Мать осуждающе покачала головой:
— Ох, Иван Фотиевич, какой же он губитель — ни людей, ни скотину не жалеет.
— Мам, а куда денутся пастухи? — спросил я. — А если в них стрела ударит?
— Да вот так и будут мокнуть под дождем. Подневольные они, сынок.
«Подневольный» — сколько раз я слышал на хуторе это слово! Подневольными были работники и пастухи у тавричан, подневольными были отец и мать у Адабашева. Так и повелось в степи с незапамятных времен, и отец и мать произносили это слово с грустной покорностью.
И только однажды я услыхал, как пастух Дёмка, сплюнув, сказал:
— Вот куркули трекляти. Гоняю телят уже другий год, а ни один хозяин чоботы мини не купе. Ух, и жадюги!
Наблюдая, как табунщики в рваных штанах, хлопая арапниками, бегали по толоке, отгоняя от хутора лошадей, я почему-то вспомнил эти злые слова Дёмки.
Вдруг послышался нарастающий шум, похожий на шум вихря. Я обернулся: вал ливня уже захватил тавричанские дворы и катился прямо на наш дом и пасеку. Было видно, как струи дождя — миллиарды крупных капель — обрушивались на еще сухое пыльное пространство, секли его, словно бесчисленные кнуты, так, что внизу поднимался мельчайший водяной туман.
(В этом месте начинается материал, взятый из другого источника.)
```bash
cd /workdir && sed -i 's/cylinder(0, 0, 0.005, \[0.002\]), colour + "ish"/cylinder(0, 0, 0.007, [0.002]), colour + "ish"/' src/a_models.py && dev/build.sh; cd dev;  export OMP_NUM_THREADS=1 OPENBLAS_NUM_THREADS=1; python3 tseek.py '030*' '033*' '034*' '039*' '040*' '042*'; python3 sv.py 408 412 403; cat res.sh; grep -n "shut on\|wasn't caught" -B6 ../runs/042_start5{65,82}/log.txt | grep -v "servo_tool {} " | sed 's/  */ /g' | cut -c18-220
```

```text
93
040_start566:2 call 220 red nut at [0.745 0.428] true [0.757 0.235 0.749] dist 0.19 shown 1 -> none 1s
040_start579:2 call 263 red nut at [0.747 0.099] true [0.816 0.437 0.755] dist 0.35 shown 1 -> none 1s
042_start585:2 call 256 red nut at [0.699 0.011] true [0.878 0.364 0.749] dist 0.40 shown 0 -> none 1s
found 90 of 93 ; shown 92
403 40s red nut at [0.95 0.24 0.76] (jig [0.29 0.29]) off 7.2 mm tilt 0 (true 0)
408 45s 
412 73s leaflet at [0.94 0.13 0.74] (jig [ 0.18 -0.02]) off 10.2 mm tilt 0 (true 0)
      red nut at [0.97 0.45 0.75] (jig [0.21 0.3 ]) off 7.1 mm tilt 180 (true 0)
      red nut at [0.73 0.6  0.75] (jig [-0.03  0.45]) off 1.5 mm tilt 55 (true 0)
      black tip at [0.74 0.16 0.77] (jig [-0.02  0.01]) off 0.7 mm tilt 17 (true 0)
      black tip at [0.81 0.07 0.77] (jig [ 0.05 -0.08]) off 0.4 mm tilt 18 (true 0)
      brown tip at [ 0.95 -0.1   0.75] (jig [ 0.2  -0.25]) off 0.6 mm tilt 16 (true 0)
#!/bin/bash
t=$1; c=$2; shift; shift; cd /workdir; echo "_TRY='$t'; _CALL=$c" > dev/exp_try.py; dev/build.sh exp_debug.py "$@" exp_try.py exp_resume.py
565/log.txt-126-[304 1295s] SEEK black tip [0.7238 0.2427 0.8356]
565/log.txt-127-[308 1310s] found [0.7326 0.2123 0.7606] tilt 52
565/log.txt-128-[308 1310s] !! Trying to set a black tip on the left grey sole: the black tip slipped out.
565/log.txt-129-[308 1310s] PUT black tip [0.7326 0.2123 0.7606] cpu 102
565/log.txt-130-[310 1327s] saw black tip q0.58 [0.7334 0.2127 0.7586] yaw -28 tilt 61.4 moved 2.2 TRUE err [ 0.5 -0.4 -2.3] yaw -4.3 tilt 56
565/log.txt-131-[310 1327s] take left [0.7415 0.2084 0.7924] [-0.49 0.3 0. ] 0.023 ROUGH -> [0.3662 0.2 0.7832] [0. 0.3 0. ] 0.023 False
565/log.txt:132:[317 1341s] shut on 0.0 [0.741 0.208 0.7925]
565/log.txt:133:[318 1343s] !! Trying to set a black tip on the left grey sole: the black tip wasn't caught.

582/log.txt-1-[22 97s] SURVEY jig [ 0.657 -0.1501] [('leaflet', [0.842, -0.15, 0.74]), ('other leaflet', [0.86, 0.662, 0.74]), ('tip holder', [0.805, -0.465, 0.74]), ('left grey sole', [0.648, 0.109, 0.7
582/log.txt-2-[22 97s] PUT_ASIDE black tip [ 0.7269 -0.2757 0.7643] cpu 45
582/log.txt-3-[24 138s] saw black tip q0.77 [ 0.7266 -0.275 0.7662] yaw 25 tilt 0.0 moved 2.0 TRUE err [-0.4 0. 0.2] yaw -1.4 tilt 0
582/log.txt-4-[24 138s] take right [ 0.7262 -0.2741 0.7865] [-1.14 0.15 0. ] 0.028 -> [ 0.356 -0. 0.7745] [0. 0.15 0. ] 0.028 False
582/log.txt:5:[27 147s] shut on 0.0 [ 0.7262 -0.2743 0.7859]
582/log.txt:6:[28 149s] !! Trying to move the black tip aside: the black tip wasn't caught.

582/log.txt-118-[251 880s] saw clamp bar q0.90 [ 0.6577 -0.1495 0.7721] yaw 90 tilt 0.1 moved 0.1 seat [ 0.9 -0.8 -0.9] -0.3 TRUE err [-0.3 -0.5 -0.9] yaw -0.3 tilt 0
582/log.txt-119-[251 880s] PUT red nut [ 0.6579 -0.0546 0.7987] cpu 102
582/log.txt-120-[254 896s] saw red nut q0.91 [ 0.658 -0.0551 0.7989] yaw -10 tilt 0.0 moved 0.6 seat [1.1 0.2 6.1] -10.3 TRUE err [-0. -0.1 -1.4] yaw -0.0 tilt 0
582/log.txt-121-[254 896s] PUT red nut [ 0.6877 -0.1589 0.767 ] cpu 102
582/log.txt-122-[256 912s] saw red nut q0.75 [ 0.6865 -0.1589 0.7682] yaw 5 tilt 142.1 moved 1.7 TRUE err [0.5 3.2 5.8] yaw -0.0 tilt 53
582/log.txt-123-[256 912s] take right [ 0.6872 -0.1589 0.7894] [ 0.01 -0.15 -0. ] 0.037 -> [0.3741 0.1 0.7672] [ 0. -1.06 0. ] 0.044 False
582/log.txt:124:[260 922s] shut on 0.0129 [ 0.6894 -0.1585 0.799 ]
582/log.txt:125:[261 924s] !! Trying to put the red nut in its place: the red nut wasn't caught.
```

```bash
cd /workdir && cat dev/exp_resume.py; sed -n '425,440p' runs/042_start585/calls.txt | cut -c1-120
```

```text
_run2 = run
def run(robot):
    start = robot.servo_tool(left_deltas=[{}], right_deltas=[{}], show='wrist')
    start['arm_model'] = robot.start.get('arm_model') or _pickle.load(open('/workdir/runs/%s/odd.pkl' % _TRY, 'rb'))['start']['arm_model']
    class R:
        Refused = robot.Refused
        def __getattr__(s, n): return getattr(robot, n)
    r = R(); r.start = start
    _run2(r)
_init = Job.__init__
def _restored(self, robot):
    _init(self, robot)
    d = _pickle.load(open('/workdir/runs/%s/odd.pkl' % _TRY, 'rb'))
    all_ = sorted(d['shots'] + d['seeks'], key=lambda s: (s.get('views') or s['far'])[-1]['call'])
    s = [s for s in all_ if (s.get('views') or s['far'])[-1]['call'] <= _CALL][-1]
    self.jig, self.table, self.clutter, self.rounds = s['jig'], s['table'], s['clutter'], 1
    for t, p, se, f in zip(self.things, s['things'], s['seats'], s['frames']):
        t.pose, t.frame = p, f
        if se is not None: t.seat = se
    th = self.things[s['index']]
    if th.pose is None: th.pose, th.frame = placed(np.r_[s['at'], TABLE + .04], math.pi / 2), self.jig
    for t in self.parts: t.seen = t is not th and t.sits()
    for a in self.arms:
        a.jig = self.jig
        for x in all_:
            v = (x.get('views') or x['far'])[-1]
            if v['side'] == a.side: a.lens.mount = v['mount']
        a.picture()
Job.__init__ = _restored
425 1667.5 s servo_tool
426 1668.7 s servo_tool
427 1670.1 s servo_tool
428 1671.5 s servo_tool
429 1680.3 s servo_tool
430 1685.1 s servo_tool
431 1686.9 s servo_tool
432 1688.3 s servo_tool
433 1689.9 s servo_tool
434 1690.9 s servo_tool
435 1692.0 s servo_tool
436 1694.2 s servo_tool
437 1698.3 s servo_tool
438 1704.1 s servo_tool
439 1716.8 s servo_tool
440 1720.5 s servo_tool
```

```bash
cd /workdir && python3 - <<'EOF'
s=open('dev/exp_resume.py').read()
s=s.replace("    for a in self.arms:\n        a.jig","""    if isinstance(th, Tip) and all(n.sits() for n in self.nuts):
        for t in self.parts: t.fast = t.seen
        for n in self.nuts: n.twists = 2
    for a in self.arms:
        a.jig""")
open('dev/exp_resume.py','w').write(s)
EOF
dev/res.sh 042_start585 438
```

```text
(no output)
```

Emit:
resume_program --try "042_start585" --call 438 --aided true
Мать схватила меня за руку, и мы побежали в дом. И едва успели вскочить на веранду, как ливень налетел, точно табун бешеных коней, загремел по железной крыше, заплясал, рассыпался гулко звенящими брызгами.
Мы вбежали в переднюю, где было совсем темно. Я подошел к окну и стал смотреть в палисадник, но уже ничего не видел за непроницаемо-серой стеной дождя. Она заслонила весь остальной мир. Я почему-то не думал об отце, возможно, застигнутом в степи ливнем, а все время представлял себе жалких, согнувшихся под дождем табунщиков. Вот они сидят где-нибудь в траве, сжавшись и натянув на головы холщовые рубахи, а дождь хлещет по ним, и некуда убежать от него. Нельзя оставить табун: хозяин не велел, этот добродушно-веселый, всегда улыбающийся во всю красную рожу Иван Фотиевич…
В какое-то мгновение мне показалось: вся просторная прихожая вспыхнула необыкновенно синим огнем. Я невольно отпрыгнул от окна. Потолок над нами словно треснул, раскололся вместе о железной крышей, и весь дом как-будто провалился в бездну. Я схватился за юбку матери.